The hood of the car supported by two separate ladders at the base to counter gravity was used while the key was placed.
“As soon as we got the key, it was pretty much self-sustaining,” says Soros.
Additional small transverse arches and thin walls of ice between the main ribs helped to lock the structure into a rigid system, reducing the risk of twisting or collapse if someone touched it. At one point during construction, Buonerba stood on one of the main arches while Soros stood on a smaller window arch, and was thrilled as they both supported their weight.

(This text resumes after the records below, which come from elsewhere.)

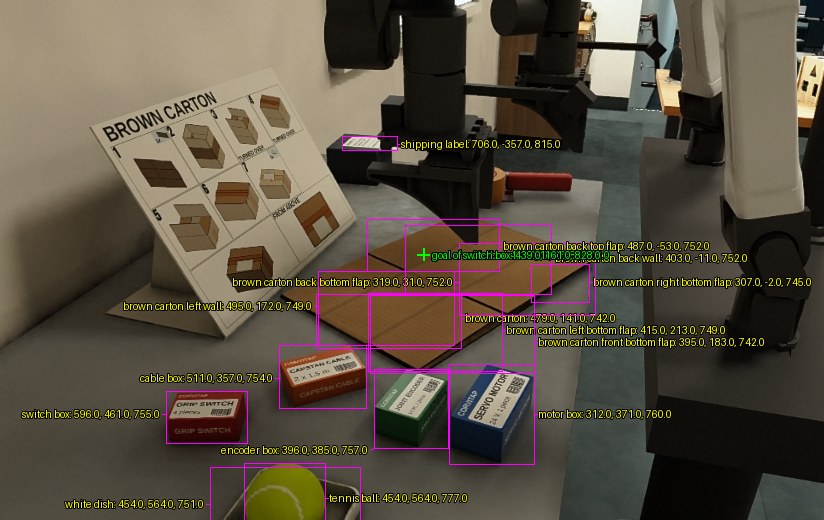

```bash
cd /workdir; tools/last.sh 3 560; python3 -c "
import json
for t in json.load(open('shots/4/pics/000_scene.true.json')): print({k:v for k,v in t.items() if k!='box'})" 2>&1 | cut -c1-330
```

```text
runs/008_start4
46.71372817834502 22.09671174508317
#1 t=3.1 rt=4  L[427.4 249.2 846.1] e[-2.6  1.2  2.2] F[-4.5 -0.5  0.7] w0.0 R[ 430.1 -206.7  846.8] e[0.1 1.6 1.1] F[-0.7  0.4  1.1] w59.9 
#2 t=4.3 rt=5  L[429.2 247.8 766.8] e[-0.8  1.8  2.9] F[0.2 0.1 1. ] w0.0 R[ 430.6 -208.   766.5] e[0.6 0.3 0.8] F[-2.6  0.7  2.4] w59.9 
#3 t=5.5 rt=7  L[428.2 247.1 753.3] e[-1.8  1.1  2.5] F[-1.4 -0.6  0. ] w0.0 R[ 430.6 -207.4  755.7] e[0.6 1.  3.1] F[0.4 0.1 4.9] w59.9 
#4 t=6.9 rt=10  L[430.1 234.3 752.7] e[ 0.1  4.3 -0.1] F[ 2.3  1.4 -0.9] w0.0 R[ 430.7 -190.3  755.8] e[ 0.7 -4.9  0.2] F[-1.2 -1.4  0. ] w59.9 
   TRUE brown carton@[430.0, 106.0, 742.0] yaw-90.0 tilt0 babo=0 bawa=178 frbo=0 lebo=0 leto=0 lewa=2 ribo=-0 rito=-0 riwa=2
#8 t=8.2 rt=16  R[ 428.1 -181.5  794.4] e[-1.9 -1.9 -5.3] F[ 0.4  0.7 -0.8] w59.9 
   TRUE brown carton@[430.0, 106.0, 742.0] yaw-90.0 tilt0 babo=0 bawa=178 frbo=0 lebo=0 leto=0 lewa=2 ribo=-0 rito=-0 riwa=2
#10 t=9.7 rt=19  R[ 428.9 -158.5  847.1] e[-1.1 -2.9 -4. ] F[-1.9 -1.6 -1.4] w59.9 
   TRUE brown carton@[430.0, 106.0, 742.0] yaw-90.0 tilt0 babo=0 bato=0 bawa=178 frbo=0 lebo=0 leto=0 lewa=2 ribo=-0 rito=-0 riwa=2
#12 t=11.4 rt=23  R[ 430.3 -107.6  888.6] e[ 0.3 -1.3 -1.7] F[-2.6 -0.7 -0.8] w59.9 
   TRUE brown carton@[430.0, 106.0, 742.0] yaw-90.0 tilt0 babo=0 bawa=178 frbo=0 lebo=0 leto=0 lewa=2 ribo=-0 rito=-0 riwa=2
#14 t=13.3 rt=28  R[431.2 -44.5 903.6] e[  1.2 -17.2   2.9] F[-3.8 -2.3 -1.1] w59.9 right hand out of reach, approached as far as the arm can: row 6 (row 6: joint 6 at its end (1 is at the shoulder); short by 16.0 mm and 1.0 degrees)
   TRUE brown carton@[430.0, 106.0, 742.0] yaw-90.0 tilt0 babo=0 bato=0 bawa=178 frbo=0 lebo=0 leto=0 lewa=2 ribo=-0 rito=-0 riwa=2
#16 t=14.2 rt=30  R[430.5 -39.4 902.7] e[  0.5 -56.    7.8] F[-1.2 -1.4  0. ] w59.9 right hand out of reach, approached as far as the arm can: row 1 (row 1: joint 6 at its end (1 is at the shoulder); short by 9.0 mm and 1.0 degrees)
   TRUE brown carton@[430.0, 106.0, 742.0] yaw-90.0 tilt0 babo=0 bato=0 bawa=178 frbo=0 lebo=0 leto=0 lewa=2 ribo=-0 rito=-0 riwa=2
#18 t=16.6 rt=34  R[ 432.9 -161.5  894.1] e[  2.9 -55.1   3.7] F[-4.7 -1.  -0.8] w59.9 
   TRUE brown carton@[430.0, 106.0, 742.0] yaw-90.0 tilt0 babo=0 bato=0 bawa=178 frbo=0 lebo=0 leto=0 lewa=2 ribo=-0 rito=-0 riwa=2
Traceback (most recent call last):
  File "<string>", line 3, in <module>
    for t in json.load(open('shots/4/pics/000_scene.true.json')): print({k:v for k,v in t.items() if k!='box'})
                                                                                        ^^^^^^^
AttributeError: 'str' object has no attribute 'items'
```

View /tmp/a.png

The water source for the project was the showers in his dorm, Coyle Hall.
Between classes, Buonerba and Soros were on site almost constantly, putting in about 60 hours each.
The chapel quickly became a campus attraction, attracting curious students, passersby and volunteers, and national media attention. The students decided to ask the university to hold a Mass at the site.
Extracurricular classes
The project offered lessons beyond structural mechanics. For Buonerbastrengthened his interest in sacred architecture and practical construction. For Soros, whose interest in civil engineering grew out of volunteering on projects in South America and seeing the effects of inadequate infrastructure, the chapel reflected the satisfaction he feels in building something tangible to benefit a community.
“It might seem like we were just kids playing in the snow,” Soros said, “but it was really applying what we learned: basic physics, basic engineering.”
To make an impact structure, he adds, “you don’t need anything impressive or incredibly ornate. We were just using what God gave us: the snow that fell and the water from the showers on the first floor.”
Students now enjoy looking out classroom windows to see their classmates and others on campus visiting the chapel, but neither is sentimental about the structure’s inevitable end.
“It served its purpose,” says Buonerba. “We have to celebrate Mass with 2,500 students. It brought people together, it gave a lot of joy, and now it melts and will return to earth.”